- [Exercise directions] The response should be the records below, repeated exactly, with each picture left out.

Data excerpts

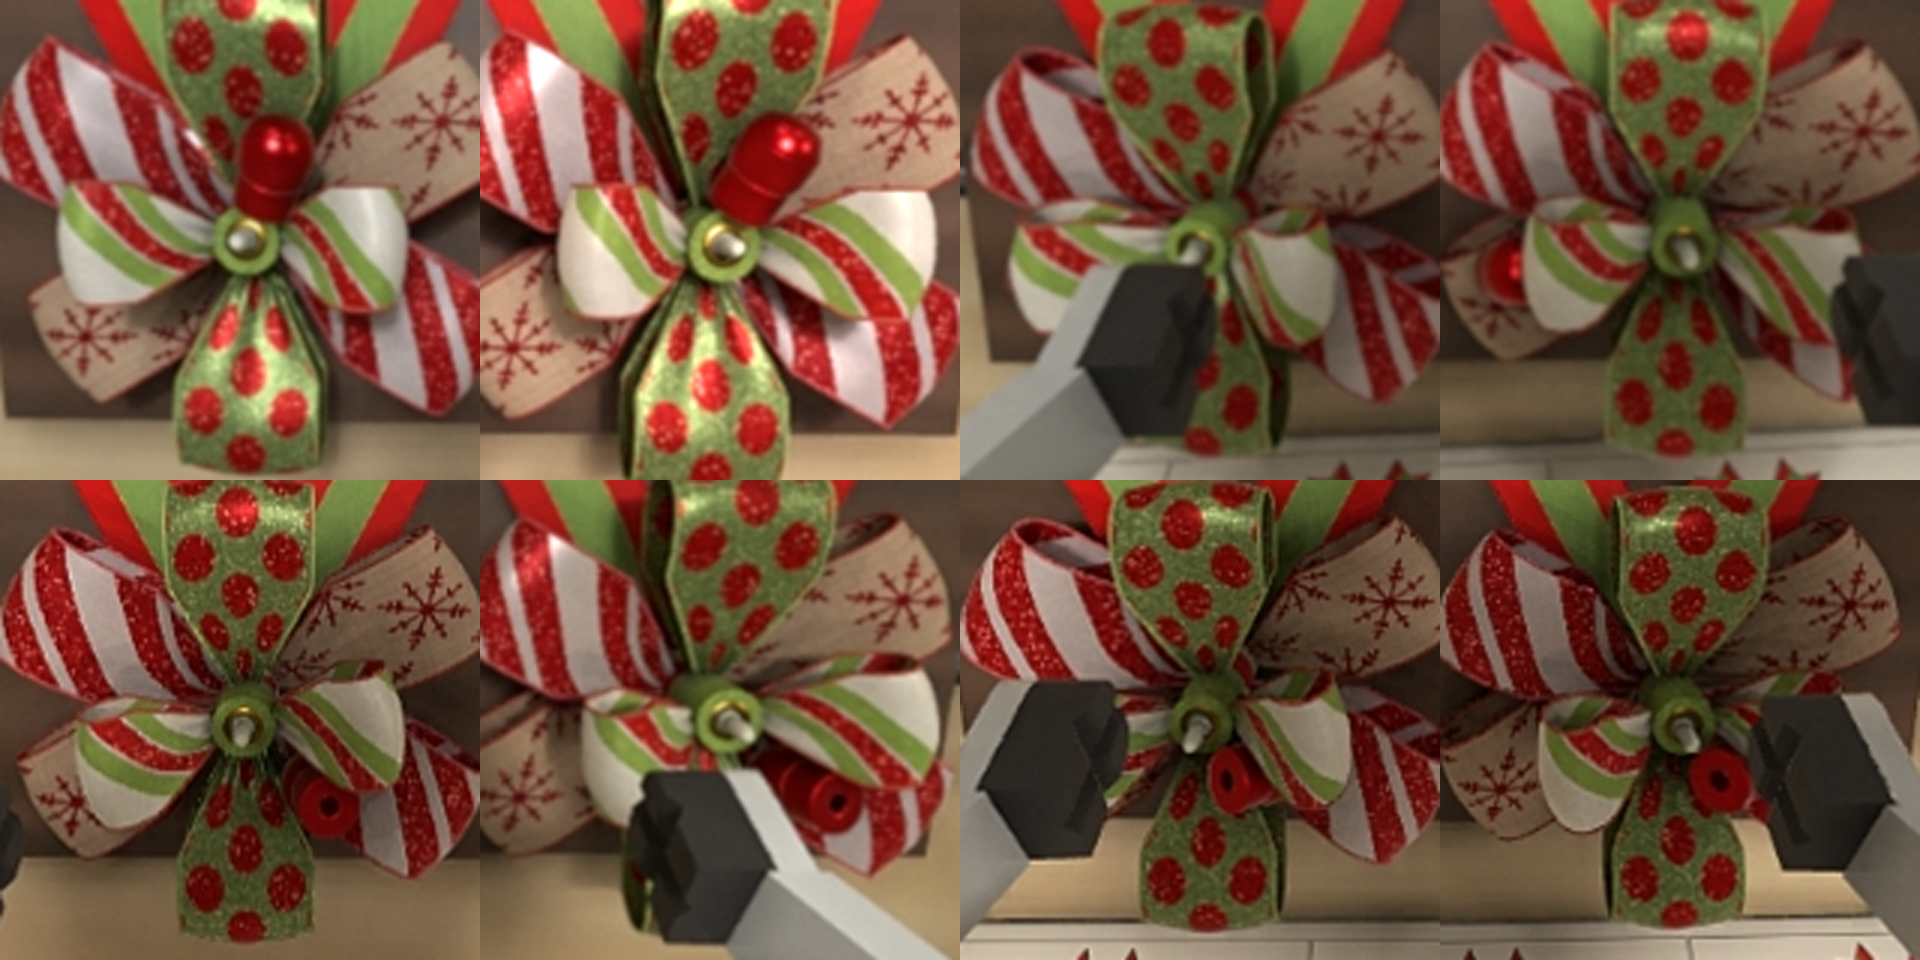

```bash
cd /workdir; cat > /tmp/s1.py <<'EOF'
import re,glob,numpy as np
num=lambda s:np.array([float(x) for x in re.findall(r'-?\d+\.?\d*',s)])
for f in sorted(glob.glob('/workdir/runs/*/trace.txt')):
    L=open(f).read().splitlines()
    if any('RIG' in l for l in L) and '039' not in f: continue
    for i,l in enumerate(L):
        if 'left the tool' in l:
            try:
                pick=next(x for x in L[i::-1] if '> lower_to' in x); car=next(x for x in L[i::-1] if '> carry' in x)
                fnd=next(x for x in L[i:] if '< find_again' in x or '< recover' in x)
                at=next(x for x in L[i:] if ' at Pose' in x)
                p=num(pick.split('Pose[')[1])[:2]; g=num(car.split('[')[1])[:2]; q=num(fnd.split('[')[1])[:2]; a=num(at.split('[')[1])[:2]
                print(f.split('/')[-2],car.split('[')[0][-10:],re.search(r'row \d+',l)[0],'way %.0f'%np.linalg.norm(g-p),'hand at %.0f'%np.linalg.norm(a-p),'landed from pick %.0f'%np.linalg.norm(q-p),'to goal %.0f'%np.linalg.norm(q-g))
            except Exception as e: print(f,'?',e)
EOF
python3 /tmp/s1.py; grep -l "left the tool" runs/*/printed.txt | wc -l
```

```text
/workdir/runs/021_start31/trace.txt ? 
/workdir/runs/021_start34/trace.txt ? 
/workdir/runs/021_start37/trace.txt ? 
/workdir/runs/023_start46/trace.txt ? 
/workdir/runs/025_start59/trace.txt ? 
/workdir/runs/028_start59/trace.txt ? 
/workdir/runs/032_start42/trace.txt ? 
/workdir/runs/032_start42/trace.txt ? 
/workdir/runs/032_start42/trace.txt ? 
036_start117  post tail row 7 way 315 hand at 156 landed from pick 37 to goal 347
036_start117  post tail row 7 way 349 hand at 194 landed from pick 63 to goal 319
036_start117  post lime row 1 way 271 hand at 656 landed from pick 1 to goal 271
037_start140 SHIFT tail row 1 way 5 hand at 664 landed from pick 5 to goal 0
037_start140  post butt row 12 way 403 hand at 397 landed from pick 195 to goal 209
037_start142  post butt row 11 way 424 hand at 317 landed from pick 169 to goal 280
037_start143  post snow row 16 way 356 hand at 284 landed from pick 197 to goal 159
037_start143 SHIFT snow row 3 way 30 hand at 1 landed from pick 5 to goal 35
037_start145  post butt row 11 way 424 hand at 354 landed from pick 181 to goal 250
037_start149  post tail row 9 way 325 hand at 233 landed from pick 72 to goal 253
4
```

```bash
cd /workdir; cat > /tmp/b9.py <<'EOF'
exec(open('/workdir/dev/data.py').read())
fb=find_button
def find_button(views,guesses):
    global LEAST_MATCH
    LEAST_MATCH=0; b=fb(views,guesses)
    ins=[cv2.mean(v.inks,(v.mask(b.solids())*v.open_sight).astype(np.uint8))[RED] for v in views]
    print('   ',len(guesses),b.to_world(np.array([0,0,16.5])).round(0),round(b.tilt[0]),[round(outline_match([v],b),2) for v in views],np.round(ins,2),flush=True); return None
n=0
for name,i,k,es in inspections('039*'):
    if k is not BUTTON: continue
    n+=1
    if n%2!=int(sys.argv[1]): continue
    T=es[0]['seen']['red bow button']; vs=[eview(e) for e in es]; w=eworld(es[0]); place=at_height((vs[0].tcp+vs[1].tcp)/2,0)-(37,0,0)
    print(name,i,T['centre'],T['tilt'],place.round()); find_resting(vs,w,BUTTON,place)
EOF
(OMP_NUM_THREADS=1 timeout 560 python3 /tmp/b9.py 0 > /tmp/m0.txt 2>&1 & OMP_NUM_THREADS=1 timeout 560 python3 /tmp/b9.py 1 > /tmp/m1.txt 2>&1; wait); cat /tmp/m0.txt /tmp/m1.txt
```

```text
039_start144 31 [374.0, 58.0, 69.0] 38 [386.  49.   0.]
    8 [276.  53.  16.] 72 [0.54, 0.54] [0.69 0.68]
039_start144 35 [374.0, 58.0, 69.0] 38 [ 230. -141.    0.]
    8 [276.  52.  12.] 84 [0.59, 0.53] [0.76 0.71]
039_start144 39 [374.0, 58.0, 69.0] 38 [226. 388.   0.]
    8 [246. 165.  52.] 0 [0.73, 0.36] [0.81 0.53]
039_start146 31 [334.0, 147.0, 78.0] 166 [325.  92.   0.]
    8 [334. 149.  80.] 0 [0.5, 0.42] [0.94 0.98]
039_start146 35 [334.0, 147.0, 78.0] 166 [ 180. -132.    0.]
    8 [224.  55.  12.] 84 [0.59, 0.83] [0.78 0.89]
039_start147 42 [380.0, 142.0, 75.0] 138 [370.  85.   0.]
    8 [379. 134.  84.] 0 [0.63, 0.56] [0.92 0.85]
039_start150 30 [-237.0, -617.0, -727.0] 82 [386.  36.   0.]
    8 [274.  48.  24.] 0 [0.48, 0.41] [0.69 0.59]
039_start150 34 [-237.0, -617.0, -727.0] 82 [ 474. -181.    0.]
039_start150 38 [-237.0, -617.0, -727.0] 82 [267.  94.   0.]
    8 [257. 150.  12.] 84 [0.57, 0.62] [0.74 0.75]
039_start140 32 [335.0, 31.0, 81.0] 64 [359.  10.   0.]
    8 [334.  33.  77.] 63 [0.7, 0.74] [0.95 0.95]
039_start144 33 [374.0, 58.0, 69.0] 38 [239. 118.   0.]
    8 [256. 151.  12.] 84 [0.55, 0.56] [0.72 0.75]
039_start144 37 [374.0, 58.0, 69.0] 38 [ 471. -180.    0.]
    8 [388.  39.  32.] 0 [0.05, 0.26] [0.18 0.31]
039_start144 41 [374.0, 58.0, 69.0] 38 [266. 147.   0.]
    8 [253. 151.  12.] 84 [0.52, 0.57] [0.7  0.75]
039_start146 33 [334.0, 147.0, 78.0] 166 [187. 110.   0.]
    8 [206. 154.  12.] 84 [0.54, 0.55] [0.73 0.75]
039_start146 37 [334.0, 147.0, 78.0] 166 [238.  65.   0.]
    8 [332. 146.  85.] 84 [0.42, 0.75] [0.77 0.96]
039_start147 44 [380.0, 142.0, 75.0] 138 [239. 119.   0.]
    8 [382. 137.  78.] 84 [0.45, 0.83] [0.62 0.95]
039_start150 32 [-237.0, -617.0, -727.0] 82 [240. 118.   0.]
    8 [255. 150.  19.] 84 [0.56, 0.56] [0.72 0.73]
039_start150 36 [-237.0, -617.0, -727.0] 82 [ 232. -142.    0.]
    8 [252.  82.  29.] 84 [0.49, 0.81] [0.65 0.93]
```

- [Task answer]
```bash
cd /workdir; cat > /tmp/s1.py <<'EOF'
import re,glob,numpy as np
num=lambda s:np.array([float(x) for x in re.findall(r'-?\d+\.?\d*',s)])
for f in sorted(glob.glob('/workdir/runs/*/trace.txt')):
    L=open(f).read().splitlines()
    if any('RIG' in l for l in L) and '039' not in f: continue
    for i,l in enumerate(L):
        if 'left the tool' in l:
            try:
                pick=next(x for x in L[i::-1] if '> lower_to' in x); car=next(x for x in L[i::-1] if '> carry' in x)
                fnd=next(x for x in L[i:] if '< find_again' in x or '< recover' in x)
                at=next(x for x in L[i:] if ' at Pose' in x)
                p=num(pick.split('Pose[')[1])[:2]; g=num(car.split('[')[1])[:2]; q=num(fnd.split('[')[1])[:2]; a=num(at.split('[')[1])[:2]
                print(f.split('/')[-2],car.split('[')[0][-10:],re.search(r'row \d+',l)[0],'way %.0f'%np.linalg.norm(g-p),'hand at %.0f'%np.linalg.norm(a-p),'landed from pick %.0f'%np.linalg.norm(q-p),'to goal %.0f'%np.linalg.norm(q-g))
            except Exception as e: print(f,'?',e)
EOF
python3 /tmp/s1.py; grep -l "left the tool" runs/*/printed.txt | wc -l
```

```text
/workdir/runs/021_start31/trace.txt ? 
/workdir/runs/021_start34/trace.txt ? 
/workdir/runs/021_start37/trace.txt ? 
/workdir/runs/023_start46/trace.txt ? 
/workdir/runs/025_start59/trace.txt ? 
/workdir/runs/028_start59/trace.txt ? 
/workdir/runs/032_start42/trace.txt ? 
/workdir/runs/032_start42/trace.txt ? 
/workdir/runs/032_start42/trace.txt ? 
036_start117  post tail row 7 way 315 hand at 156 landed from pick 37 to goal 347
036_start117  post tail row 7 way 349 hand at 194 landed from pick 63 to goal 319
036_start117  post lime row 1 way 271 hand at 656 landed from pick 1 to goal 271
037_start140 SHIFT tail row 1 way 5 hand at 664 landed from pick 5 to goal 0
037_start140  post butt row 12 way 403 hand at 397 landed from pick 195 to goal 209
037_start142  post butt row 11 way 424 hand at 317 landed from pick 169 to goal 280
037_start143  post snow row 16 way 356 hand at 284 landed from pick 197 to goal 159
037_start143 SHIFT snow row 3 way 30 hand at 1 landed from pick 5 to goal 35
037_start145  post butt row 11 way 424 hand at 354 landed from pick 181 to goal 250
037_start149  post tail row 9 way 325 hand at 233 landed from pick 72 to goal 253
4
```

```bash
cd /workdir; cat > /tmp/b9.py <<'EOF'
exec(open('/workdir/dev/data.py').read())
fb=find_button
def find_button(views,guesses):
    global LEAST_MATCH
    LEAST_MATCH=0; b=fb(views,guesses)
    ins=[cv2.mean(v.inks,(v.mask(b.solids())*v.open_sight).astype(np.uint8))[RED] for v in views]
    print('   ',len(guesses),b.to_world(np.array([0,0,16.5])).round(0),round(b.tilt[0]),[round(outline_match([v],b),2) for v in views],np.round(ins,2),flush=True); return None
n=0
for name,i,k,es in inspections('039*'):
    if k is not BUTTON: continue
    n+=1
    if n%2!=int(sys.argv[1]): continue
    T=es[0]['seen']['red bow button']; vs=[eview(e) for e in es]; w=eworld(es[0]); place=at_height((vs[0].tcp+vs[1].tcp)/2,0)-(37,0,0)
    print(name,i,T['centre'],T['tilt'],place.round()); find_resting(vs,w,BUTTON,place)
EOF
(OMP_NUM_THREADS=1 timeout 560 python3 /tmp/b9.py 0 > /tmp/m0.txt 2>&1 & OMP_NUM_THREADS=1 timeout 560 python3 /tmp/b9.py 1 > /tmp/m1.txt 2>&1; wait); cat /tmp/m0.txt /tmp/m1.txt
```

```text
039_start144 31 [374.0, 58.0, 69.0] 38 [386.  49.   0.]
    8 [276.  53.  16.] 72 [0.54, 0.54] [0.69 0.68]
039_start144 35 [374.0, 58.0, 69.0] 38 [ 230. -141.    0.]
    8 [276.  52.  12.] 84 [0.59, 0.53] [0.76 0.71]
039_start144 39 [374.0, 58.0, 69.0] 38 [226. 388.   0.]
    8 [246. 165.  52.] 0 [0.73, 0.36] [0.81 0.53]
039_start146 31 [334.0, 147.0, 78.0] 166 [325.  92.   0.]
    8 [334. 149.  80.] 0 [0.5, 0.42] [0.94 0.98]
039_start146 35 [334.0, 147.0, 78.0] 166 [ 180. -132.    0.]
    8 [224.  55.  12.] 84 [0.59, 0.83] [0.78 0.89]
039_start147 42 [380.0, 142.0, 75.0] 138 [370.  85.   0.]
    8 [379. 134.  84.] 0 [0.63, 0.56] [0.92 0.85]
039_start150 30 [-237.0, -617.0, -727.0] 82 [386.  36.   0.]
    8 [274.  48.  24.] 0 [0.48, 0.41] [0.69 0.59]
039_start150 34 [-237.0, -617.0, -727.0] 82 [ 474. -181.    0.]
039_start150 38 [-237.0, -617.0, -727.0] 82 [267.  94.   0.]
    8 [257. 150.  12.] 84 [0.57, 0.62] [0.74 0.75]
039_start140 32 [335.0, 31.0, 81.0] 64 [359.  10.   0.]
    8 [334.  33.  77.] 63 [0.7, 0.74] [0.95 0.95]
039_start144 33 [374.0, 58.0, 69.0] 38 [239. 118.   0.]
    8 [256. 151.  12.] 84 [0.55, 0.56] [0.72 0.75]
039_start144 37 [374.0, 58.0, 69.0] 38 [ 471. -180.    0.]
    8 [388.  39.  32.] 0 [0.05, 0.26] [0.18 0.31]
039_start144 41 [374.0, 58.0, 69.0] 38 [266. 147.   0.]
    8 [253. 151.  12.] 84 [0.52, 0.57] [0.7  0.75]
039_start146 33 [334.0, 147.0, 78.0] 166 [187. 110.   0.]
    8 [206. 154.  12.] 84 [0.54, 0.55] [0.73 0.75]
039_start146 37 [334.0, 147.0, 78.0] 166 [238.  65.   0.]
    8 [332. 146.  85.] 84 [0.42, 0.75] [0.77 0.96]
039_start147 44 [380.0, 142.0, 75.0] 138 [239. 119.   0.]
    8 [382. 137.  78.] 84 [0.45, 0.83] [0.62 0.95]
039_start150 32 [-237.0, -617.0, -727.0] 82 [240. 118.   0.]
    8 [255. 150.  19.] 84 [0.56, 0.56] [0.72 0.73]
039_start150 36 [-237.0, -617.0, -727.0] 82 [ 232. -142.    0.]
    8 [252.  82.  29.] 84 [0.49, 0.81] [0.65 0.93]
```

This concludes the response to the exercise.